Issues & Projects: PALCA Comments

On June 3rd, 2010, the Independent Regulatory Review Commission (IRRC) approved the regulations that will guide the licensure of assisted living residences in Pennsylvania. The Department of Public Welfare released the regulations (in “final-form”) in early May 2010 and interested stakeholders submitted comments to the IRRC, the Standing Committees in the Pennsylvania House (Aging and Older Adult Services) and Senate (Public Health and Welfare), and individual legislators prior to IRRC’s public vote. The regulations take effect in early 2011.

The regulations establish licensure standards for assisted living residences (ALRs), which provide food, shelter, personal care assistance and some health coverage to older adults and people with disabilities who are not so sick as to require ongoing skilled nursing care. About 50,000 Pennsylvanians live in facilities that may call themselves assisted living but that are actually licensed by the Commonwealth of Pennsylvania as personal care homes.

From 2008 to 2010, the Pennsylvania Assisted Living Consumer Alliance (PALCA), a collaboration of consumers, family members, and local and state wide organizations (including PHLP), advocated for safety, freedom of choice and high legal standards for residents in assisted living facilities in the state.
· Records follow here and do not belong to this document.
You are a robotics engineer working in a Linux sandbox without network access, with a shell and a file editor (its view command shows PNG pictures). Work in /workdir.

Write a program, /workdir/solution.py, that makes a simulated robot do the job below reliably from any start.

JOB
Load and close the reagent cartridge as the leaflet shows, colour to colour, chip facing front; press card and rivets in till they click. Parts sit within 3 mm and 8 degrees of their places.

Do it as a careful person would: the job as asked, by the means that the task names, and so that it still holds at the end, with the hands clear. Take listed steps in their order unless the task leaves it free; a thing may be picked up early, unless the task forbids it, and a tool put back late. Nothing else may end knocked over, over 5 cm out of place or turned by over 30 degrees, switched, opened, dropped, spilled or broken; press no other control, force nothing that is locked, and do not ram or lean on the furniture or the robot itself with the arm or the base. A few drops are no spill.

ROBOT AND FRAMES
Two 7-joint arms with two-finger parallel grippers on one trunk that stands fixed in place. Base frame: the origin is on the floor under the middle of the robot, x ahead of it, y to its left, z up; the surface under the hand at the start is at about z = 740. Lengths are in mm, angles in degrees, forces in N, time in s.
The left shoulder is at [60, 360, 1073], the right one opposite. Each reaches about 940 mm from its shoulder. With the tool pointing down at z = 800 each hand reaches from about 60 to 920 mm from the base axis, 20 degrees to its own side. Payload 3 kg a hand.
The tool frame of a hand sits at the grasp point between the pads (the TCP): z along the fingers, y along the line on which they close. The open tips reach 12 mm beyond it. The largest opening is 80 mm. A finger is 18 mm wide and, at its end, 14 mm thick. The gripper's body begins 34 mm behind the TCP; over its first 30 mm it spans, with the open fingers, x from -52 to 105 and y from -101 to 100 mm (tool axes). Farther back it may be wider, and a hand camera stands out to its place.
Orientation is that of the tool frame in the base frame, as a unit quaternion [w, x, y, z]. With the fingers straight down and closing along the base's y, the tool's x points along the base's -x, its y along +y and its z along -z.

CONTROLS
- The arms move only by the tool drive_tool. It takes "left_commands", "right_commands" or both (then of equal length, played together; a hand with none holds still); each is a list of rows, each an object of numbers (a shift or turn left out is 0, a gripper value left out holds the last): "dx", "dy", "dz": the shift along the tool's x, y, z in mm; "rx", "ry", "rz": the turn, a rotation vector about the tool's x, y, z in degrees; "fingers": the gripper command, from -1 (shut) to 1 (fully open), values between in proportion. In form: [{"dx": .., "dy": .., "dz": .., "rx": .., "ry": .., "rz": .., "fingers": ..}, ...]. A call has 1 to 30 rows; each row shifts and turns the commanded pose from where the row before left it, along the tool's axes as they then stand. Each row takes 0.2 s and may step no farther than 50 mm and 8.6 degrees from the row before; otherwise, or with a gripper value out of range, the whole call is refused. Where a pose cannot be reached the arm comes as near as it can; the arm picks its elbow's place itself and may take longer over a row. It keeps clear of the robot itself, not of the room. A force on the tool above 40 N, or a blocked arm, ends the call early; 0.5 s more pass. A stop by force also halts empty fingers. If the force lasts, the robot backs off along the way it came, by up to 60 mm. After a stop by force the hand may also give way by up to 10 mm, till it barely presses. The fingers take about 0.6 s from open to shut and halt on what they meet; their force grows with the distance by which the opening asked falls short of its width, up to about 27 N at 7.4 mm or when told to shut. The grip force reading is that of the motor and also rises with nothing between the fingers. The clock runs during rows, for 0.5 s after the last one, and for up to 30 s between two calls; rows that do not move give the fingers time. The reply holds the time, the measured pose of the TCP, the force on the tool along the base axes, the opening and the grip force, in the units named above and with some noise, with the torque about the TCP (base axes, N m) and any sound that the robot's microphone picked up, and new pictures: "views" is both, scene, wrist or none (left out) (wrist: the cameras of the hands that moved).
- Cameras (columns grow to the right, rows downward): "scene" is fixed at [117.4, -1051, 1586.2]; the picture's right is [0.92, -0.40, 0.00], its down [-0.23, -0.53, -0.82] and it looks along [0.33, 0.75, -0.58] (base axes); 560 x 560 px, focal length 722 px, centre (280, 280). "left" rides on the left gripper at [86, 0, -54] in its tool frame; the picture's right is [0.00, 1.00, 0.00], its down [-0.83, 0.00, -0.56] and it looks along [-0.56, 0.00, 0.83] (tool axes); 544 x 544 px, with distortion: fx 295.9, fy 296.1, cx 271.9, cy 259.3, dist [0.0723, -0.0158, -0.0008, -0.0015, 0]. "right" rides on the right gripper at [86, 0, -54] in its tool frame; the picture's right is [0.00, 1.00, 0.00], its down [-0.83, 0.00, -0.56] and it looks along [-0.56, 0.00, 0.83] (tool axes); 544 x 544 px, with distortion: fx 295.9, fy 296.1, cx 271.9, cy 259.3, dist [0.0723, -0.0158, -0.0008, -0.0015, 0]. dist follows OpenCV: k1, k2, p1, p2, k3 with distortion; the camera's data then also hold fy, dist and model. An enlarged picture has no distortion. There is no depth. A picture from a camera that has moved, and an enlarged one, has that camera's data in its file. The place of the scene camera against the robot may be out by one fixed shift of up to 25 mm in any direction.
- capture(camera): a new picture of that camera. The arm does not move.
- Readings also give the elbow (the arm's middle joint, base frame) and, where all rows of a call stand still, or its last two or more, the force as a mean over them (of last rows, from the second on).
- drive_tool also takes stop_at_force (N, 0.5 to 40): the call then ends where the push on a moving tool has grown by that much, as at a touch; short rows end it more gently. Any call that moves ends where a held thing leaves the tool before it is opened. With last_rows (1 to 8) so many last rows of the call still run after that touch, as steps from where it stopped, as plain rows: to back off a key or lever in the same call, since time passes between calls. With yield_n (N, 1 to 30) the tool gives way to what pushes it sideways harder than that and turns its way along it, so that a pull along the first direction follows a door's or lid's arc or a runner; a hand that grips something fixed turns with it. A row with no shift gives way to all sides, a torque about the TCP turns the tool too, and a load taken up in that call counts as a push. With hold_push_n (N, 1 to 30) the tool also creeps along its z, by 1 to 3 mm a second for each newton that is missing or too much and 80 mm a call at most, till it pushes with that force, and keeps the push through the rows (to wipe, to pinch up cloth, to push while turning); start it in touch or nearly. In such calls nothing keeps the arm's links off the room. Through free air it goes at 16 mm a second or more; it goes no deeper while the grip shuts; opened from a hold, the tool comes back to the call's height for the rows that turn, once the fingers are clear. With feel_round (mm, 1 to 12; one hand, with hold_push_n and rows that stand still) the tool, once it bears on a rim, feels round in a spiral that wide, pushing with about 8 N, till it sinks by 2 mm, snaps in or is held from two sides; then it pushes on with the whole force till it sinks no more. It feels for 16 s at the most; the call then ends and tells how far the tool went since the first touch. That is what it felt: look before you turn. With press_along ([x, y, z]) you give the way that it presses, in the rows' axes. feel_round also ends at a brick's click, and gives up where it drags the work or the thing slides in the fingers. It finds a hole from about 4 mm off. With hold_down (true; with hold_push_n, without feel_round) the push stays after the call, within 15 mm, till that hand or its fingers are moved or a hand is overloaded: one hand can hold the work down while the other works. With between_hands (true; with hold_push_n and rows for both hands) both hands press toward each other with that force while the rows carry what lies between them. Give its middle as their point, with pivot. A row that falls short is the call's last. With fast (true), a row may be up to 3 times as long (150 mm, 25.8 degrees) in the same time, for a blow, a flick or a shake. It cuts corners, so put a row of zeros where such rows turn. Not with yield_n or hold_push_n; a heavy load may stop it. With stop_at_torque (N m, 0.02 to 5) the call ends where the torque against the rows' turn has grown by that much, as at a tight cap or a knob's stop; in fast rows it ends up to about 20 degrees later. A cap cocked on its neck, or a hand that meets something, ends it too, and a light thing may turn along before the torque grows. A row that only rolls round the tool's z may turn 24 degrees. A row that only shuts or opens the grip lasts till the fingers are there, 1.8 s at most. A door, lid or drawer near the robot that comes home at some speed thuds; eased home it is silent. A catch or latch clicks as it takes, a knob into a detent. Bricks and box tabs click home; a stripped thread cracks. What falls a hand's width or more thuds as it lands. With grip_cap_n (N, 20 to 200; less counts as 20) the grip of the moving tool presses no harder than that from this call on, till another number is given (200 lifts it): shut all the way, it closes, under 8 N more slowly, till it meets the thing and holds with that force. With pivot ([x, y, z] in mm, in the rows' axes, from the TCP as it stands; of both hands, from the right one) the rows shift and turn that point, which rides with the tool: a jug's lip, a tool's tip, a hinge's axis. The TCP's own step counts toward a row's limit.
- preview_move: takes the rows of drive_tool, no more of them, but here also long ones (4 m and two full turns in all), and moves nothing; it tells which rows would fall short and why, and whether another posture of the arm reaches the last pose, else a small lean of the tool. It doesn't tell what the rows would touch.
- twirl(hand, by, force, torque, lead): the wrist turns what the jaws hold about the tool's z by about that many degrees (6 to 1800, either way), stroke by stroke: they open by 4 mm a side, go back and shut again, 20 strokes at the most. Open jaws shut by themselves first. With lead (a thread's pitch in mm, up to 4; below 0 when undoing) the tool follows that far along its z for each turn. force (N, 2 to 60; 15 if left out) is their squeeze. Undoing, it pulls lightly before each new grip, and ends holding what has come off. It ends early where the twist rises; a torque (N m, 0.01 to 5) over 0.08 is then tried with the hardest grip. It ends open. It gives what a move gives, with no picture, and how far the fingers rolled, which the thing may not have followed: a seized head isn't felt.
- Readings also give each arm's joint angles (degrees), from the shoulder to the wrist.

PALCA was pleased to see that the regulations included many changes they recommended such as:

  • a requirement that ALRs provide a written decision when an admission is denied due to a supposed inability to meet a person’s needs;
  • the inclusion of an appendix listing all residents’ rights in one place;
  • defining core packages that will help consumers compare ALRs;
  • a requirement that assessments and support plans be completed prior to admission, in most cases. The support plan outlines the care needs of the new resident and how ALRs will address them; and
  • a requirement that the final support plan be incorporated into the resident-ALR contract.

Despite these improvements, PALCA believes several provisions will harm consumers. Areas of specific concern are:

Inadequate Requirements for Administrators and Direct Care Staff: The regulations remove requirements for any educational qualifications (including a high school diploma) for administrators of assisted living facilities. PALCA is concerned that minimal training requirements for administrators and direct care staff will compromise residents’ health and safety. Unlike personal care homes, ALRs will be permitted to serve individuals who need the level of care traditionally provided by a nursing home. As a result, assisted living residents will be sicker and will have higher care needs than people currently served in personal care homes; however, administrators are only required to have 100 hours of training (the same amount required for personal care home administrators) and direct care staff are only required to have 18 hours of training under the final-form regulations.

Inadequate Room Size Requirements: PALCA disapproves of the reduction of square footage requirements for new and existing living units for single and double occupancy; permitting room sizes even smaller than those set forth in previous drafts of the regulations. Under the regulations, new construction units may have single occupancy units that are only 225 square feet. For existing structures, a single occupancy unit can be as small as 160 square feet. These small room sizes limit a person’s ability to move a wheelchair and can decrease their independence. PALCA maintains rooms should be sized in accord with “marketplace” standards of at least 250 square feet for a single occupancy unit, and up to 500 square feet, for a single bedroom living unit.

Also troubling is a new provision permitting an exception to the room size requirements at the Department’s discretion. This is problematic because the regulations do not include standards for ALRs seeking an exception or for the Department to grant an exception. Unlike the process for seeking waivers for any other provision of the regulations, the exception process does not provide for public posting of the exception request or a period of public comment prior to final review and decision. Since an “exception” is in fact a “waiver,” the same requirements should be in place.

The regulations also do not ensure appropriate use of bed rails: Although the regulations added language limiting the use of bed rails, these requirements do not meet or exceed the rules for bed rail use in personal care homes as required by Act 56 (the statute creating the licensure status for assisted living residences and requiring DPW to issue the assisted living regulations).

Inadequate fire safety requirements: PALCA is alarmed residents will not have sufficient protection from potential fire hazards such as kitchen areas where electric appliances will be used.